Strickland weist außerdem darauf hin, dass das IRCC 91 Prozent aller eingegangenen Einträge bearbeitet habe. Unabhängig davon, ob diesen Anträgen stattgegeben wurde oder sie abgelehnt wurden. Die Bearbeitungszeit für einen Antrag könne außerdem unterschiedlich lang ausfallen.

"Wenn es in Afrika stattfindet, werde ich da sein"

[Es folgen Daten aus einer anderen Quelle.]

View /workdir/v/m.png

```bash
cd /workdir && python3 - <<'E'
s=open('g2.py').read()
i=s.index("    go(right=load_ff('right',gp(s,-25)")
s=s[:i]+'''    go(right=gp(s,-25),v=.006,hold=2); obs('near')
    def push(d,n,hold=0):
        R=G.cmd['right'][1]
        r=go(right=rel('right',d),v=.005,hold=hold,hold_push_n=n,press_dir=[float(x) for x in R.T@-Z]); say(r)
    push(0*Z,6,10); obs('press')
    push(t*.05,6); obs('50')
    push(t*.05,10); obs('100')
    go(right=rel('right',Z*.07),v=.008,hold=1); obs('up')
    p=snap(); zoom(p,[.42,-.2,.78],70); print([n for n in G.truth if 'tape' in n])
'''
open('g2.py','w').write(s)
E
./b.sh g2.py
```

Trotz der Aufregung um die Visaerteilung sind die Hoffnungen groß, dass die Konferenz zu verbesserten Lösungen im Kampf gegen HIV und AIDS führen wird - insbesondere in Anbetracht der durch die Corona-Pandemie verursachten Unterbrechung. Delegierte, die nicht persönlich vor Ort sind, haben die Gelegenheit, an bestimmten Veranstaltungen online teilzunehmen.

Philomena Gori hat vor, einige der Veranstaltungen online zu besuchen. Sie plant, ihre Hilfsorganisation so bald wie möglich zu gründen. Und sie hofft, bald an einer ähnlichen Konferenz näher der Heimat teilnehmen zu können. "Wenn es in Afrika stattfindet, werde ich da sein", sagt sie. 

Aus dem Englischen adaptiert von Phoenix Hanzo.